Saturday, March 22, 2008

Chinese Marshall Plan in Africa

Today I attended a conference on “South-South Cooperation and Global Trade: Bypassing the Hegemon?” – organized by GMU’s Center for Global Studies- at the Carnegie Endowment for International Peace, Washington D.C. The first two panels were pretty lame, at least for me because more political and cultural arguments were being discussed (which do not interest me, though they are significant in their own place)! The third panel was about the current state of global trade relations, especially the fledging Doha Round and its implications to the developing countries. This round was pretty interesting (may be because I am more interested in economics than in politics)...(interesting stuff from the third panel will appear as a separate blog topic)...

One particular speaker during the first panel made some interesting points about Chinese interest in Africa and Chinese strategy in controlling African resources through its financial grants/loans and coaxing foreign policy. Before proceeding further, I have to say that Mark Katz’s presentation on the Russian geo-economic vision and their intent in appearing “strong” in the international arena was also pretty good.

Joshua Eisenman argued that China follows three strategies in its dealing with Africa:

1) Bilateral asymmetry: China deals with each nation separately and tries to bring strategic policy coherence among the nations its deals with, however individual African nations are not able, or they do not have the ability, to comprehend long term strategic plan of Chinese interest on their soil. China is particularly concerned with securing economic resources in these countries and it engages through the Chinese Communist Party International Department. The long term vision and vested interest in securing resources from Africa gives China a strategic advantage over the African nations, which are unable to fathom the depth, scale, and scope of Chinese interest in the region.

2) Political resources: China does not care where and to what type of leaders its money goes as long as its interests are secured. China gave $42 million to Mugabe last week to make/renovate his palace. This is hardly been out in the news because secretive dealings, bribery and coaxing is high in China’s engagement with Africa. Additionally, China does not anymore care about ideology, i.e. trying to deal with domestic communist parties in the African countries. It deals with all political parties (party-party ties) to ensure that its economic and vital interests are secured. Since 1997-2006, China had 200 exchanges with the African political parties and it feted 60 African party chiefs in China itself. This is a strategy to morally, financially, and politically bind African leaders so that there is no objection at all to Chinese interests.

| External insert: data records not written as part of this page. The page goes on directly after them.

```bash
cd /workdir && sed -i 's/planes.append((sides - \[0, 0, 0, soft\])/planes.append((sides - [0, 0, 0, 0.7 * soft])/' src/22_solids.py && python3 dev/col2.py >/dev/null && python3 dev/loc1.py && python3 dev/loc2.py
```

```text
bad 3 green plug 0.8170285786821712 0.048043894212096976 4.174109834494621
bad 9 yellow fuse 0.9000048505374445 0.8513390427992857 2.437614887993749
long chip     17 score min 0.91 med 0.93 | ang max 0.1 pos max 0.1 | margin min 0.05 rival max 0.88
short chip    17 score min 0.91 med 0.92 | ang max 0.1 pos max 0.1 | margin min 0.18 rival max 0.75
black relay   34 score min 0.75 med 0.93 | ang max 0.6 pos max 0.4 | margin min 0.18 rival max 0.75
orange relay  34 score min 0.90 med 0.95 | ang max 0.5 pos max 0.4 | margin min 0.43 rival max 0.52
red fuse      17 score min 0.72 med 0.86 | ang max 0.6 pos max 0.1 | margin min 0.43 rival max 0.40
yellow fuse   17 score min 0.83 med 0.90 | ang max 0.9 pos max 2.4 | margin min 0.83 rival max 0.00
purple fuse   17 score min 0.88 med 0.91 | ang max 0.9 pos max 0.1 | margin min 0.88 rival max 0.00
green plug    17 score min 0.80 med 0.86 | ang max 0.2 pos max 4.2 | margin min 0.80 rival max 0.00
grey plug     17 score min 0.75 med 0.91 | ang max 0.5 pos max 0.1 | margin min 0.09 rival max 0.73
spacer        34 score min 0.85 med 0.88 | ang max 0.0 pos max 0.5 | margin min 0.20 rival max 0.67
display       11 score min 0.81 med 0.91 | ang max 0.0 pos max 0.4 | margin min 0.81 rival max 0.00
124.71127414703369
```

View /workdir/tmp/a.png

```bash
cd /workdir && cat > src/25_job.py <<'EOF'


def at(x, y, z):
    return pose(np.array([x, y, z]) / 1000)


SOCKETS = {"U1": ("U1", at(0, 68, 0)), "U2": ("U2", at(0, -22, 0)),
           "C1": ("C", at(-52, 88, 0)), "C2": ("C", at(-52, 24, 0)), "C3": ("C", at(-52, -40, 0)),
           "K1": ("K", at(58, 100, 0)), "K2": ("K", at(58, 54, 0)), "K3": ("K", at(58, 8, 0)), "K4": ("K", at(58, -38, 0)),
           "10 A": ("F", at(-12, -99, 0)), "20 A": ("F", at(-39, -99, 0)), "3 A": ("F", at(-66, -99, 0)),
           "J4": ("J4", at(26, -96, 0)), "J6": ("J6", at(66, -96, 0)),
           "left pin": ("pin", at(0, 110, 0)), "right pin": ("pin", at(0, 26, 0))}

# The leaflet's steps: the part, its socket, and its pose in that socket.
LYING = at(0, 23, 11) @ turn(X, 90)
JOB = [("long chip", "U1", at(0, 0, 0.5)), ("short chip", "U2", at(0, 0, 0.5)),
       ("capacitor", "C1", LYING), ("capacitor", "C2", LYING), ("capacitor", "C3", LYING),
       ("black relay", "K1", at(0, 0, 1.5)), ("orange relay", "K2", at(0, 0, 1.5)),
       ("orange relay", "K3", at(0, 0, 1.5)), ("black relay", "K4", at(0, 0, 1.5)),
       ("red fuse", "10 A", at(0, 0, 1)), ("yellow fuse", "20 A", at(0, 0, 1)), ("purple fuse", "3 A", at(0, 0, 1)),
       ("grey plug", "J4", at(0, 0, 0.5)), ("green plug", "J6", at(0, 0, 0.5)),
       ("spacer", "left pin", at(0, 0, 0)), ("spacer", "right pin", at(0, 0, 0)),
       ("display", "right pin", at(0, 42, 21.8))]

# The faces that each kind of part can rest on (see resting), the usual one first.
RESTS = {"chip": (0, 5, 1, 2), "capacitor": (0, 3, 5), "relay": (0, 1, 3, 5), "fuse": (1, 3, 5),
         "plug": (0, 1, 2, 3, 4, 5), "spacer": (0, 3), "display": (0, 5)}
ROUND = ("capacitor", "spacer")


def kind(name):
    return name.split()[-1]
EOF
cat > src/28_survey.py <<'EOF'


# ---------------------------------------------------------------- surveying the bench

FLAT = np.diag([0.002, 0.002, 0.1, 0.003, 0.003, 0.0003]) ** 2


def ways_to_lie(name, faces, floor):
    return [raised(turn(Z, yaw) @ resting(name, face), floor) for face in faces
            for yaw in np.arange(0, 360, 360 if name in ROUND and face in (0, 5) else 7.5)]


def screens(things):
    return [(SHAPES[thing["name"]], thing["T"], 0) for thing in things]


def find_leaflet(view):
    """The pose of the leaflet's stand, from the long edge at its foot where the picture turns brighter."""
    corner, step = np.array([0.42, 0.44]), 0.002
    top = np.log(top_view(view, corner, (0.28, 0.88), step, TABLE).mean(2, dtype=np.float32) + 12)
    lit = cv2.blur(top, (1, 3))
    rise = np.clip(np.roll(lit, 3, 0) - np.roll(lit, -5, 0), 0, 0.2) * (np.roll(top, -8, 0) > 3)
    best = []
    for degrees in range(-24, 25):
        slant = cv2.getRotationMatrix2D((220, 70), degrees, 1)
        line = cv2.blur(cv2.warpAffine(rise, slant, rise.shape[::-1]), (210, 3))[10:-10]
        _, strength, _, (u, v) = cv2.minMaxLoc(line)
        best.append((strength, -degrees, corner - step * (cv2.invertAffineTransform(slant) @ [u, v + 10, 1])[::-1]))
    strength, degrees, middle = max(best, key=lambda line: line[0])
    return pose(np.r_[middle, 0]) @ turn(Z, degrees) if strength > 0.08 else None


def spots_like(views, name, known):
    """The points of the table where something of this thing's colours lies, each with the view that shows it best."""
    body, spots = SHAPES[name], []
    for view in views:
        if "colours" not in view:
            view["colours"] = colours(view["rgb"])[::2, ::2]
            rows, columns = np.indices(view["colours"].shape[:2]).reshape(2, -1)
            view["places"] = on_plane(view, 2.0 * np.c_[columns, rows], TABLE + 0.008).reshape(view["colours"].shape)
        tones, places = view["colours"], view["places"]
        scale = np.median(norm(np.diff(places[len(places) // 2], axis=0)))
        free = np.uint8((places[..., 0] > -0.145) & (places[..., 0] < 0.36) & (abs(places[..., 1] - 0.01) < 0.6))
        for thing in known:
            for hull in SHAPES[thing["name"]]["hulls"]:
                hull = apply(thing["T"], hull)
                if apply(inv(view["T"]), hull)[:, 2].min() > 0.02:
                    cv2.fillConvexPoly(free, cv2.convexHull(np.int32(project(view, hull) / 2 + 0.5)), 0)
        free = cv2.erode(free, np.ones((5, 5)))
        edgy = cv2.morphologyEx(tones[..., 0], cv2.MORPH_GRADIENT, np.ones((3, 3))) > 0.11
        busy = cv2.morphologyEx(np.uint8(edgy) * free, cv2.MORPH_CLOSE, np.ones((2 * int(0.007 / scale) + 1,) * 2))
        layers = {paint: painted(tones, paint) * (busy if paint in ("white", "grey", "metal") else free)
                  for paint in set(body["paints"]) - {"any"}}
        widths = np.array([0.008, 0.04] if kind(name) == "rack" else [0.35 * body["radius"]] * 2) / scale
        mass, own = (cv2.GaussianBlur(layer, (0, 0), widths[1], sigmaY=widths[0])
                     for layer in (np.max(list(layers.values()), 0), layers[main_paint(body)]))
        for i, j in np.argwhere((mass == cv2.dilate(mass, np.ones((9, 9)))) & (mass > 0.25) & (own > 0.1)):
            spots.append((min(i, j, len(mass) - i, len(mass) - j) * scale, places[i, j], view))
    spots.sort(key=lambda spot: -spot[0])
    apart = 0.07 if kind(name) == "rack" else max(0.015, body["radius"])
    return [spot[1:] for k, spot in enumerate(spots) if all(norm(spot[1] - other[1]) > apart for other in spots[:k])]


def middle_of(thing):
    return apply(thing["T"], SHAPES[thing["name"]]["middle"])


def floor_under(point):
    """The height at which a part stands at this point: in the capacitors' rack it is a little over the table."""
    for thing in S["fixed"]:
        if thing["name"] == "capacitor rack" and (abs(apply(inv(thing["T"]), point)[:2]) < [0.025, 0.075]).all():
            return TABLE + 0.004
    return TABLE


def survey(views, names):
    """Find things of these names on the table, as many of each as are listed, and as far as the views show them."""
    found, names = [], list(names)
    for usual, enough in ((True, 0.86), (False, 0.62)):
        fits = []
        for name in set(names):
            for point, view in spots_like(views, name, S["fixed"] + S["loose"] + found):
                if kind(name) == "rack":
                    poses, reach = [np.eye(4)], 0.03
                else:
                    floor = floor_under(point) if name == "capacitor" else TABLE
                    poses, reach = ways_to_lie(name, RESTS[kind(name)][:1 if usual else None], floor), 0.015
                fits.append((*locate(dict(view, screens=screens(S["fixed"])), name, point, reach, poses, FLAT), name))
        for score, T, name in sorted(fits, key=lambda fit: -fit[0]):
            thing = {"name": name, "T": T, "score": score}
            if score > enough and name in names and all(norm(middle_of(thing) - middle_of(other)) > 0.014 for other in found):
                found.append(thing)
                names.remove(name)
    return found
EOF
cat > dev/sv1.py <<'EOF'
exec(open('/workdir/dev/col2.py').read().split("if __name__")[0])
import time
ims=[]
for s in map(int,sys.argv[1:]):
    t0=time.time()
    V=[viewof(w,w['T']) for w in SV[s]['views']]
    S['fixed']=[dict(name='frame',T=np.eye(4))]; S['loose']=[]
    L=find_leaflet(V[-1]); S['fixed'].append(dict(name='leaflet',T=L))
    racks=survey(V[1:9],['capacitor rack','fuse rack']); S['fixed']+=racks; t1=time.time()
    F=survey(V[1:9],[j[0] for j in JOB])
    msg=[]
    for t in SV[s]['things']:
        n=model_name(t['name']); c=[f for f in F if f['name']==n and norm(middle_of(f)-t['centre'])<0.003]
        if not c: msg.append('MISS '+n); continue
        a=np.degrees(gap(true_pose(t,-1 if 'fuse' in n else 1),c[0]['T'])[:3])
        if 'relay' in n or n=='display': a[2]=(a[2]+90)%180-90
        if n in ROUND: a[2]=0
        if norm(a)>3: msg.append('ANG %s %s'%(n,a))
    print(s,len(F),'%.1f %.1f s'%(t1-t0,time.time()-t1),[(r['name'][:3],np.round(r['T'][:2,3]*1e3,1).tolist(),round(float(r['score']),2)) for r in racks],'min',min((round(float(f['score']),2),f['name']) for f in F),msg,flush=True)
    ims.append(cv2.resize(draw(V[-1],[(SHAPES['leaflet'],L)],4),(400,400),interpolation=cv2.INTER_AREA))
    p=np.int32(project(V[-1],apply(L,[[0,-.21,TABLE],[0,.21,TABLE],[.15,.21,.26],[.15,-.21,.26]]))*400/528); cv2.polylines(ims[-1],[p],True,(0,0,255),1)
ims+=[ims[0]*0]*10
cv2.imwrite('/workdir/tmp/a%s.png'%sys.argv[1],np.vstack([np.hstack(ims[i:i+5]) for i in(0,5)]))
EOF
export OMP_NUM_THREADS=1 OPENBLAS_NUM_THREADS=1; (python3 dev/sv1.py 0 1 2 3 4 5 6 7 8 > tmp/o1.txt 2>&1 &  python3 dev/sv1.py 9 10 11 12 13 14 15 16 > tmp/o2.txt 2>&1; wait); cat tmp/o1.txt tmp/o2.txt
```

3) Financial resources: The whole aid world was shaken when China $15 billion aid to Africa during African-China conference in China last year. However, Joshua argues that it is not aid but an investment for profit. The total grants are specific and low and is incomparable to Western aid/grant. China is trying to bind African nations in financial debt because while it gives debt relief on one hand and it signs more interest-bearing loans, despite knowing that the poor African nations would default on its loans once they mature, in the other hand (one example is China gave debt relief of some $65 million and sanctioned $1.2 billion new loan to the same country). Importantly, the allotted money never go out of Chinese banks. For instance, China announced billions of dollars of aid to Angola, which never received the money. What the Chinese did was that it deposited a cheque in Angola’s name in its EXIM bank and for any new project to be executed in Angola, it transferred money to one of the predetermined five bidders for investment projects. Funds were in fact transferred from one bank to another in China itself. It never made its way to Angola, though infrastructure or whatever project was intended for was started or done. Meanwhile, Angola paid off China's loan from oil exports. This ensured that Chinese money stayed at home, it earned profit, and extremely vital oil flow was guaranteed for a long time.

What a shrewd strategy to dupe the African nations! The conditions for Chinese dealings with African countries are: employ Chinese firms and not recognizing Taiwan. The dragon is marching and widening its mouth slowly and steadily. Welcome to the Chinese Marshall Plan for Africa!